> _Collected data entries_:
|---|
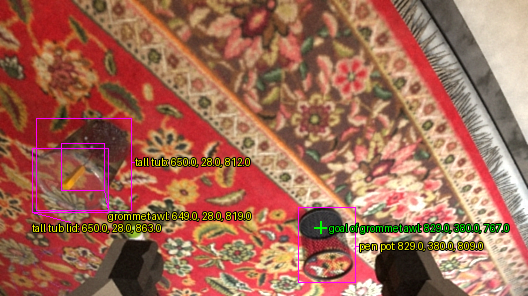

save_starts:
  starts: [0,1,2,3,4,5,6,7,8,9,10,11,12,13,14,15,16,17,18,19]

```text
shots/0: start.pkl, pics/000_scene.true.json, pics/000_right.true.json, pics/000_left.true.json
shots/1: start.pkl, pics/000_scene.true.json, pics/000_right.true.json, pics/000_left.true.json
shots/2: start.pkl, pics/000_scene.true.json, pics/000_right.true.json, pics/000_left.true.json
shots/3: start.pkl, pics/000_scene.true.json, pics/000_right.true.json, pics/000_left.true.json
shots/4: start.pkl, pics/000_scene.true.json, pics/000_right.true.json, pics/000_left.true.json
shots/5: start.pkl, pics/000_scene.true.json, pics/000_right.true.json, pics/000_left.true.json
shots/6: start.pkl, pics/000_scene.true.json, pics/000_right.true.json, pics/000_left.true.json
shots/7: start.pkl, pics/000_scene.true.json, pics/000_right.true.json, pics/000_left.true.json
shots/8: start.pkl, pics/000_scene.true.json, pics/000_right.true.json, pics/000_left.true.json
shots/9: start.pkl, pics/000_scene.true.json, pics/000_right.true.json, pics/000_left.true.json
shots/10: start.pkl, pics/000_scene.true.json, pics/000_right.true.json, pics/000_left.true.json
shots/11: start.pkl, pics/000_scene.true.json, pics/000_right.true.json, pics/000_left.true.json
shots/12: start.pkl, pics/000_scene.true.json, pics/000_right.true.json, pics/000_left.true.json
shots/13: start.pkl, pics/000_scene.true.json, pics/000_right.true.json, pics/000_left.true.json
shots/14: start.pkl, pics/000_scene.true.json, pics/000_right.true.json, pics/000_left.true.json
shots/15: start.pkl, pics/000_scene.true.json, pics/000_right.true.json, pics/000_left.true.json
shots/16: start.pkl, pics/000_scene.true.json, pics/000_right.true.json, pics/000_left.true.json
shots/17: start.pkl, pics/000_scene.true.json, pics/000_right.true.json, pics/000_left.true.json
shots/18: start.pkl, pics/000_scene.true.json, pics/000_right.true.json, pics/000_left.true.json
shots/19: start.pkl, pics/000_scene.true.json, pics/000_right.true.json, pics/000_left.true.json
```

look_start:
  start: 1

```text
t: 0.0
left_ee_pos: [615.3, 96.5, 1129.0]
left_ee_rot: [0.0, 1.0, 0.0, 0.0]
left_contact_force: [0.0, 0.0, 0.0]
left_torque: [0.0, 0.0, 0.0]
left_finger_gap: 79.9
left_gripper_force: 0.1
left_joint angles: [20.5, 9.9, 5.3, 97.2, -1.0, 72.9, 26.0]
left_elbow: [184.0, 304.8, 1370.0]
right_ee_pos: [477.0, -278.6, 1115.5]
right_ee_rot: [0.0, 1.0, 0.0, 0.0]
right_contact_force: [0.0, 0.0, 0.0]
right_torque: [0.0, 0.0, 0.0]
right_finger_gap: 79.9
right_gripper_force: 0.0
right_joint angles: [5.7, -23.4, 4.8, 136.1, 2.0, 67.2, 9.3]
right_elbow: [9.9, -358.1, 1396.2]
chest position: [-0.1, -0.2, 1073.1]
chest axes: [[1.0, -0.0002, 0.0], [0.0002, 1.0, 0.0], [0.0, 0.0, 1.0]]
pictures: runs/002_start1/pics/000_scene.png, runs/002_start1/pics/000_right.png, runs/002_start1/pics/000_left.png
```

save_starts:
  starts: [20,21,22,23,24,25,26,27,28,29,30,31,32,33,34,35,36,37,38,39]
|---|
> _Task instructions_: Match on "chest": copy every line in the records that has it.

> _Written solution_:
chest position: [-0.1, -0.2, 1073.1]
chest axes: [[1.0, -0.0002, 0.0], [0.0002, 1.0, 0.0], [0.0, 0.0, 1.0]]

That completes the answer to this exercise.